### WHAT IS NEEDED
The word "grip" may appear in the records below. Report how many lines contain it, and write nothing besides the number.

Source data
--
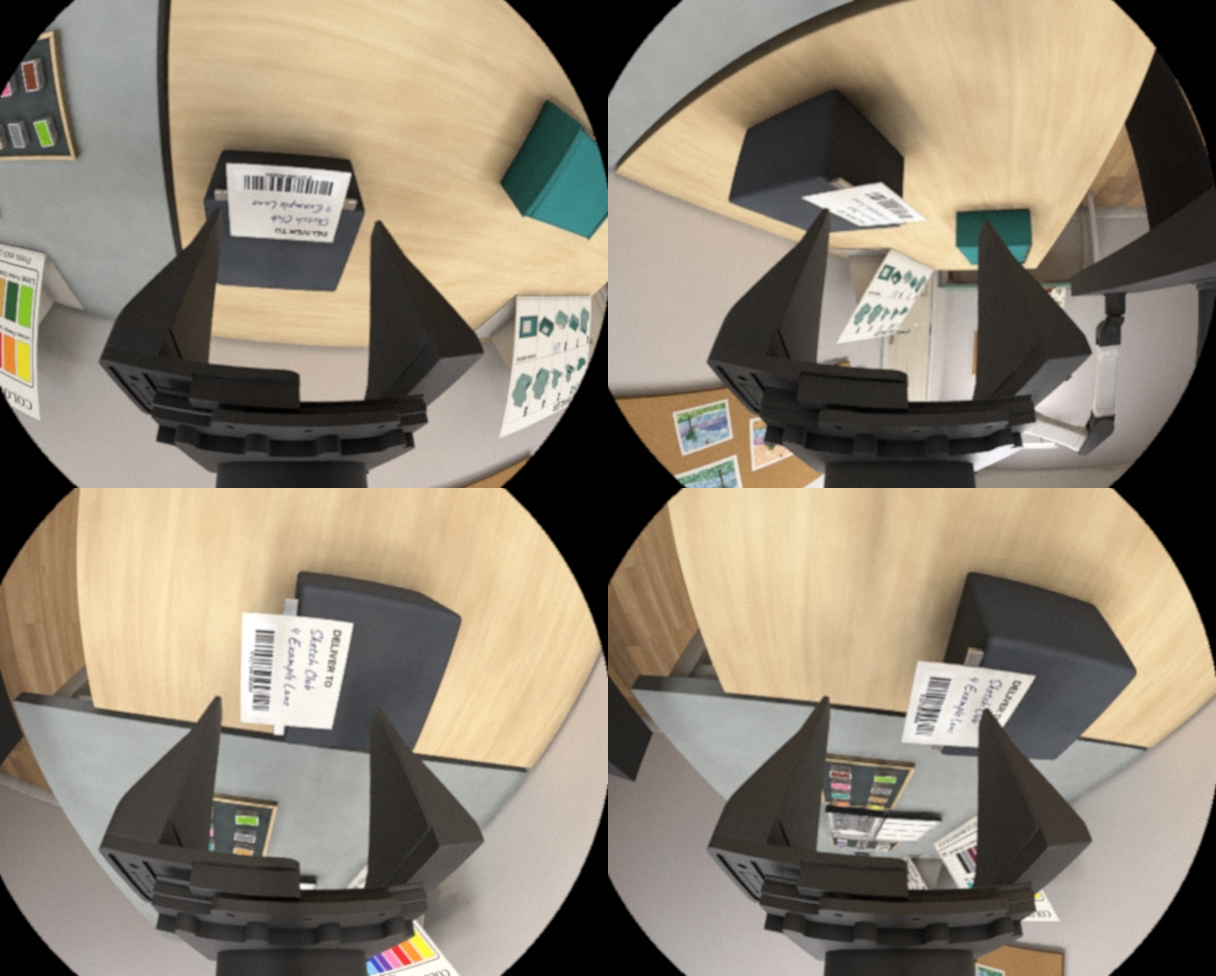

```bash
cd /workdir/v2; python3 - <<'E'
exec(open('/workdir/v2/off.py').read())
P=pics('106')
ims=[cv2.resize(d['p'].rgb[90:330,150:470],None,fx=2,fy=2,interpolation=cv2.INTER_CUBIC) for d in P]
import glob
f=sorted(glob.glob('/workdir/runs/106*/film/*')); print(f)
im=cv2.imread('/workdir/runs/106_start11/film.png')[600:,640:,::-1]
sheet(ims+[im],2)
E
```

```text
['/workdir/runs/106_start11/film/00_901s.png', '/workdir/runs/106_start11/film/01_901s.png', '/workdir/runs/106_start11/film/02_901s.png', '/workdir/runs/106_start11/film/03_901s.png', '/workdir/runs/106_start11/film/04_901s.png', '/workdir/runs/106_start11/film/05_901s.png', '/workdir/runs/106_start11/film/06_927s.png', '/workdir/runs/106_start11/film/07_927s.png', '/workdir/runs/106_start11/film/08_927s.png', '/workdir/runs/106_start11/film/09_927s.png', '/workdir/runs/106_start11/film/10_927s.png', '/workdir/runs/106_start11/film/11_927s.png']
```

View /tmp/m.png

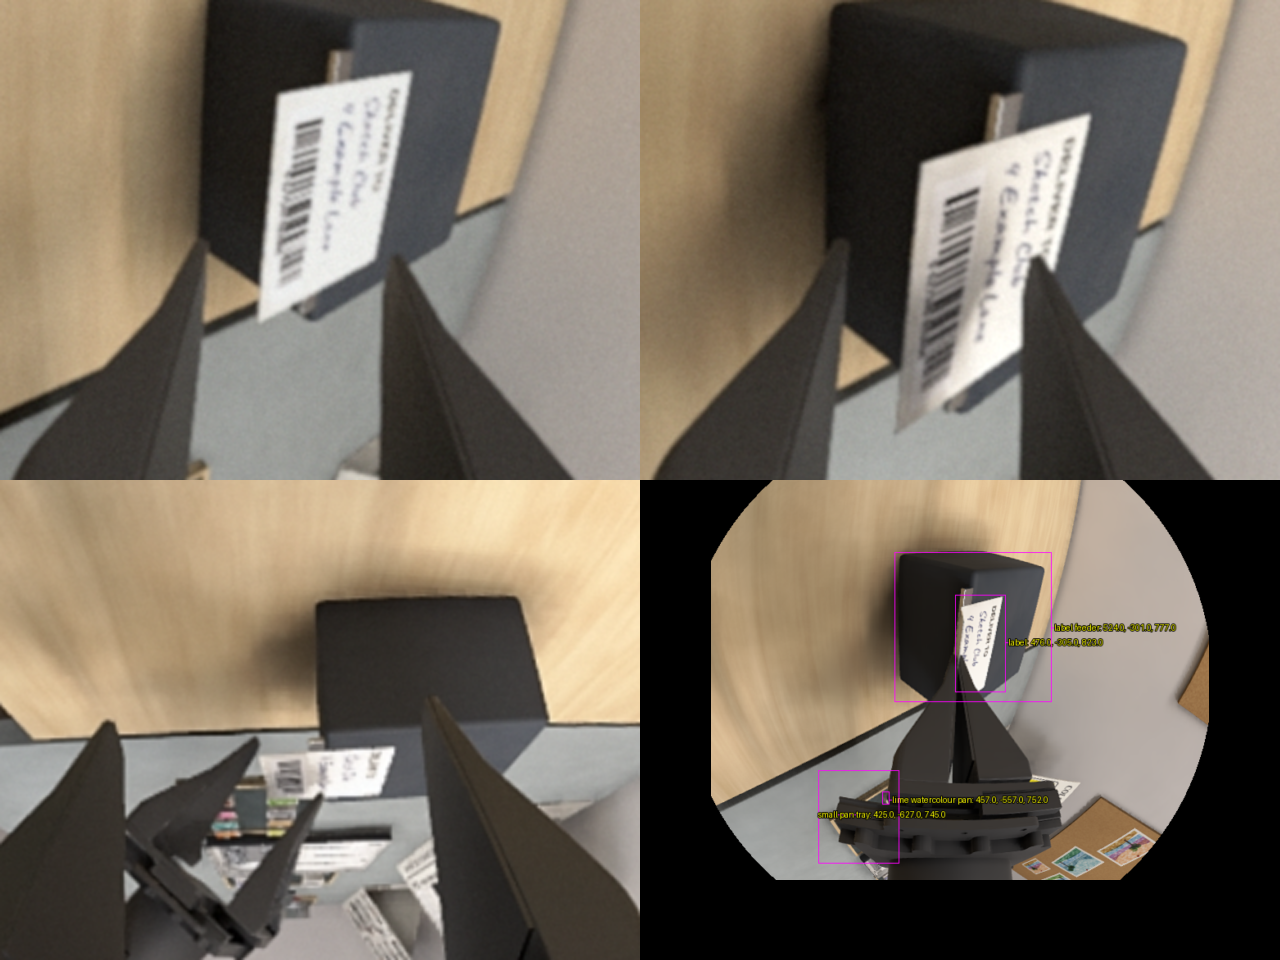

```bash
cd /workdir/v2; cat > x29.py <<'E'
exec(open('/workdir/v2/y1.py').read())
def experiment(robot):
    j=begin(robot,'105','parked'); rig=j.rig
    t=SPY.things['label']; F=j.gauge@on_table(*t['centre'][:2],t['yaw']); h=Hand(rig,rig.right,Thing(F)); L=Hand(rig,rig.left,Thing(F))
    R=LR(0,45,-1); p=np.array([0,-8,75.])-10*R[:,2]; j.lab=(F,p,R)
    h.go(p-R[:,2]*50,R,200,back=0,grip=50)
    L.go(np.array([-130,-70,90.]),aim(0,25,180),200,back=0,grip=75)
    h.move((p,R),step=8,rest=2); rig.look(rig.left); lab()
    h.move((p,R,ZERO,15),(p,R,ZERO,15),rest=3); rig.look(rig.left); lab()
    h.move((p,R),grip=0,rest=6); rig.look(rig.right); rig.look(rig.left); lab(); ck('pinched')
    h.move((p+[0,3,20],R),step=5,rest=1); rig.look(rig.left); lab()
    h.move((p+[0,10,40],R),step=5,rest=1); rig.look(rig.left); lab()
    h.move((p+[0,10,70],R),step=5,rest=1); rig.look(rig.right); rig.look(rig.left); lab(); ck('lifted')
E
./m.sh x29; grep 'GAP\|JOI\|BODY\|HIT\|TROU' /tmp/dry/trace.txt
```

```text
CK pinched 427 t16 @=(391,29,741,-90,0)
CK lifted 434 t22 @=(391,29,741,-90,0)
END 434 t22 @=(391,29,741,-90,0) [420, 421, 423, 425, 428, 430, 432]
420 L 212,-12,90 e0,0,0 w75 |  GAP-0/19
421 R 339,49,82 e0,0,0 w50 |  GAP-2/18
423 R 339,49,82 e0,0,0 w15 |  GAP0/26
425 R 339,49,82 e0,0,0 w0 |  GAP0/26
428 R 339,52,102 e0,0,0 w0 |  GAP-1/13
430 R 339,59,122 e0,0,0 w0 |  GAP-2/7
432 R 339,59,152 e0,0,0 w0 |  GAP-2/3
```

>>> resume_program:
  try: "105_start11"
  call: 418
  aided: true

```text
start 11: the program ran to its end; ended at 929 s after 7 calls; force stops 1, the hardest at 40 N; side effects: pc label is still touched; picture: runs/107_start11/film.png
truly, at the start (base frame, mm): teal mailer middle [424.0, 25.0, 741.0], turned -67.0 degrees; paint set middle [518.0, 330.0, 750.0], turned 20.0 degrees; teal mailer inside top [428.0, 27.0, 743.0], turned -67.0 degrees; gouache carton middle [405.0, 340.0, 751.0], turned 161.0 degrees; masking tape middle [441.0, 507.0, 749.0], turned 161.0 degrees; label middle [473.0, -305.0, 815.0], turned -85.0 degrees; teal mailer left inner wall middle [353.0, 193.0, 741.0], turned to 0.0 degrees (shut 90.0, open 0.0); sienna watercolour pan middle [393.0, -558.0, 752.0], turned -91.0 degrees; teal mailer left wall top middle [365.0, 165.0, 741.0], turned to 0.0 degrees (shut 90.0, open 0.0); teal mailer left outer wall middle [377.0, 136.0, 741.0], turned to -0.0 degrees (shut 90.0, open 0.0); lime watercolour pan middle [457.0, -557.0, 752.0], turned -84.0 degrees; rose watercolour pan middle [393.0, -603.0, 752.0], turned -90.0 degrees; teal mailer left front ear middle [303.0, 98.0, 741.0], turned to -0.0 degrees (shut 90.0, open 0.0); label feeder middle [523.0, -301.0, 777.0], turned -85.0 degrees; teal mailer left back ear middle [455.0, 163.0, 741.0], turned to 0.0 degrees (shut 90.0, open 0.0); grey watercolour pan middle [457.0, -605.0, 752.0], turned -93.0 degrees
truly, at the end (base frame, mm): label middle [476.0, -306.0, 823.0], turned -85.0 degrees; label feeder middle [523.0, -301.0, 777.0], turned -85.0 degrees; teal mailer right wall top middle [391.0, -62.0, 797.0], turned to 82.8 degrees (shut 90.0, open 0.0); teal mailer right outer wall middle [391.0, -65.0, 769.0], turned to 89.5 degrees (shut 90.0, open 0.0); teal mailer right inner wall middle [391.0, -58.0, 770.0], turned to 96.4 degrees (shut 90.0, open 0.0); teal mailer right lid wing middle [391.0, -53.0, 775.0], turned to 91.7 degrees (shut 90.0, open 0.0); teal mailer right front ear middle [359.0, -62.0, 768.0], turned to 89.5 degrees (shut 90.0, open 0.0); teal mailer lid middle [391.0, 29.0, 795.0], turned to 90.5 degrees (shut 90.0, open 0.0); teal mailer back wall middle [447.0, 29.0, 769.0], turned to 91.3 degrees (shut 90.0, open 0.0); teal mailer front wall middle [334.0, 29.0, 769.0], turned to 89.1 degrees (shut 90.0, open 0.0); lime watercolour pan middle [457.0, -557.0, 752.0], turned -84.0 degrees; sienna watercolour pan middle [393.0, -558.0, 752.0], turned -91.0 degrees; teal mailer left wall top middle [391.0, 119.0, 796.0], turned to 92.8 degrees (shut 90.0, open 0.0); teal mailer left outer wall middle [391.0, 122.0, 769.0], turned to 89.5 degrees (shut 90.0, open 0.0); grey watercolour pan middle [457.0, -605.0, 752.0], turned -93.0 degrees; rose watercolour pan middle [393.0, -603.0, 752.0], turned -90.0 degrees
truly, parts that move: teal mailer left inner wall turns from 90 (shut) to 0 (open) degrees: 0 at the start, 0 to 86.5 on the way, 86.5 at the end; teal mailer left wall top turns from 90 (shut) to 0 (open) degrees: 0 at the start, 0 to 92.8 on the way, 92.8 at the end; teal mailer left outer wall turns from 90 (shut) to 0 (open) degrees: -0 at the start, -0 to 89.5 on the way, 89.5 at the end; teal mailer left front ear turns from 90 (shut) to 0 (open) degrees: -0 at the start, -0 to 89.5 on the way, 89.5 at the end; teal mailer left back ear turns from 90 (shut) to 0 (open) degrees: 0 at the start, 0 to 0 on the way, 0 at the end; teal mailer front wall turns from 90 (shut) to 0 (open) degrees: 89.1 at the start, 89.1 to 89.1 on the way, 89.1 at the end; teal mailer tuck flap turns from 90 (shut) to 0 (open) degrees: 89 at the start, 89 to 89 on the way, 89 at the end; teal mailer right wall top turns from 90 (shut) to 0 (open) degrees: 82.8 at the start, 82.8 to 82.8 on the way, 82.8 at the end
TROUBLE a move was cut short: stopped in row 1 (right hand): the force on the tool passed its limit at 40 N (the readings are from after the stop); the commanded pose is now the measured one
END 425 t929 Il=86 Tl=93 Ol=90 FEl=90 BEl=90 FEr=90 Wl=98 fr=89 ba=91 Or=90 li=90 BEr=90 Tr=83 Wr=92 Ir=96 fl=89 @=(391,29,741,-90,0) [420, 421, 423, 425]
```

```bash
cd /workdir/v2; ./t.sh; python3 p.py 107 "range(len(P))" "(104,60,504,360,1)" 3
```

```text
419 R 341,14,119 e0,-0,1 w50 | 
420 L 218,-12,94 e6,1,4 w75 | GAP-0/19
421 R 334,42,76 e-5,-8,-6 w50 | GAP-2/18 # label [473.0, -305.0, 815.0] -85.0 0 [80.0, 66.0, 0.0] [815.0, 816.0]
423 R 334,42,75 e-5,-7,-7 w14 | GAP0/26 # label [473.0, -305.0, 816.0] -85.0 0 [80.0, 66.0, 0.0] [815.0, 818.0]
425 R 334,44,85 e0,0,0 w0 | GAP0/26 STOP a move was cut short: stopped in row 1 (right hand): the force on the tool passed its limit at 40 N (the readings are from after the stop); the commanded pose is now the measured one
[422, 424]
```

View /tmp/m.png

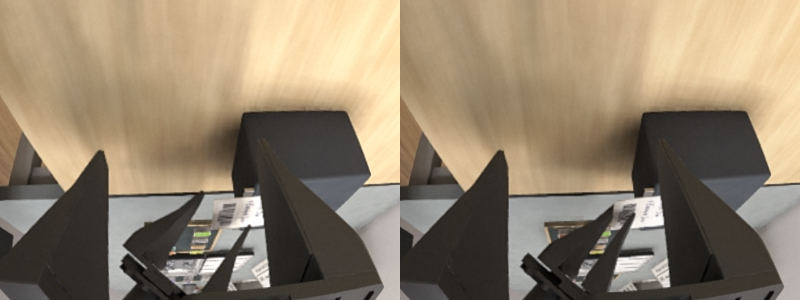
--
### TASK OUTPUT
3